The news of this abortive expedition reached London on the 13th of August; and shortly afterwards came a letter from a gentleman in Tobago, warning the Government that French emissaries were busy all over the West Indies, and that there was great danger of a general rising of the negroes for the expulsion of the white proprietors from all the islands.[163] Here was information important enough to make Pitt think twice before he pursued his policy of cutting off the financial resources of the Revolution by ruining French West Indian trade, to say nothing of the fact that the said trade was already practically ruined by civil war in the French islands.
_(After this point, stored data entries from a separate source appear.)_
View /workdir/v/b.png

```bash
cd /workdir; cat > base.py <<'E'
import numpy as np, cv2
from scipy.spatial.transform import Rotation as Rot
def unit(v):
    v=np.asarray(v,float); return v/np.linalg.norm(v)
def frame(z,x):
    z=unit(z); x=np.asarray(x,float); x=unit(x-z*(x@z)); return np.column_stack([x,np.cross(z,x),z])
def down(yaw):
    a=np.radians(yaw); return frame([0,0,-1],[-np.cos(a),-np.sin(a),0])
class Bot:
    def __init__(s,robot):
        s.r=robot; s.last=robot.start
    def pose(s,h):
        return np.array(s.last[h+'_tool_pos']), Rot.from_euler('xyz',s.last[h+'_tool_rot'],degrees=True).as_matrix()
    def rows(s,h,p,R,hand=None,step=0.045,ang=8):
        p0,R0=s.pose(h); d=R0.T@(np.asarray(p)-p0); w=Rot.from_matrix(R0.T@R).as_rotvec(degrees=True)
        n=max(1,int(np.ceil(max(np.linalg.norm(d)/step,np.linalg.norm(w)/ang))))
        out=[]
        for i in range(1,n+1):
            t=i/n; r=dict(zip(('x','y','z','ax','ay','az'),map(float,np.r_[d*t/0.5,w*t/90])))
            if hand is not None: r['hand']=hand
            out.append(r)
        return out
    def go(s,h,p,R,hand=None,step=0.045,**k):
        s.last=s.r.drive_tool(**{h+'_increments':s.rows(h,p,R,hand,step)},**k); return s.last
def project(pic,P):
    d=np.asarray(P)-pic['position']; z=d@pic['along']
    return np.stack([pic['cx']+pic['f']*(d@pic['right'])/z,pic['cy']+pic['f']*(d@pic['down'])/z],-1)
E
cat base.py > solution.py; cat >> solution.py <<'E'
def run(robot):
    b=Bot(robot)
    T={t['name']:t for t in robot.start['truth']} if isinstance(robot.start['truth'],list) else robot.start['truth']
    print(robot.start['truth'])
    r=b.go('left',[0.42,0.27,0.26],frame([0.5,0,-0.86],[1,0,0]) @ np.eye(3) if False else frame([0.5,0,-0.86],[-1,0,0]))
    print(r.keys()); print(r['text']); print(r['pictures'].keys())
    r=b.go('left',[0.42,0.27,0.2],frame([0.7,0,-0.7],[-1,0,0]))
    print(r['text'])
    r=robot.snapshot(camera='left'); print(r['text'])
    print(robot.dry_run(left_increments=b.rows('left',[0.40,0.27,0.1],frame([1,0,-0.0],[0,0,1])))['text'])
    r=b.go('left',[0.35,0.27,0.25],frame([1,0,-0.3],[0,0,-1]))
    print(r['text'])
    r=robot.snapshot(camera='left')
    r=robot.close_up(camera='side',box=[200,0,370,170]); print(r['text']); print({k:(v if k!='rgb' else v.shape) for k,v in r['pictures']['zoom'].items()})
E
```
There were other weak points in the French armour besides the West Indies, so many indeed that Ministers might be excused for finding it Aug. 29. difficult to determine which of them they should assail. The only method of overcoming that difficulty was that they should clearly define to themselves their object in making war.

First then, there was the counter-revolution in the south of France; where Lyons still defied the forces of the Convention, and where it was hoped that Sardinia, in return for the two hundred thousand pounds given her by the recent treaty, would intervene effectively, with Austria at her side. Next,[164] from this same quarter there came the very important but unexpected news that commissioners from Toulon, after some parley with Lord Hood, had agreed to declare for the Monarchy and the Constitution of 1791, and to give up to him the shipping, forts and arsenal, to be held in trust for King Lewis the Seventeenth until the end of the war. In return for this, however, they made the natural but very significant request that troops should be landed for their protection. Here, therefore, was the Government committed, though by no act of its own, to serious operations by land on the side of the Mediterranean. The responsibility assumed by Hood was very grave; and for a time he hesitated to incur it. “At present,” he wrote, two days after issuing his public reply to the offers of the commissioners, “I have not troops sufficient to defend the works. Had I five or six thousand good troops I should soon end the war.”[165] He therefore anchored at Hyères and, mindful of the British alliances with the Mediterranean powers, wrote to the British Ambassador at Naples for such forces as could be spared, at the same time asking help of the Spanish Admiral, Don Juan de Langara, who was lying with his squadron off the coast of Roussillon. Before, however, these reinforcements could arrive, he was so far satisfied by Aug. 28. the assurances of the French that he sailed into Toulon harbour and, landing fifteen hundred marines and soldiers who were acting as such, occupied the principal forts that defended the outer harbour. While thus engaged he was joined by Langara with the greater part of his squadron, who announced that he had one thousand troops ready to disembark at once, and had left four ships behind to bring three thousand more from the army in Roussillon. Full of gratitude, Hood gave Langara effusive thanks, and appointed Admiral Gravina, the Spanish officer next senior to Langara, to be commandant of Toulon.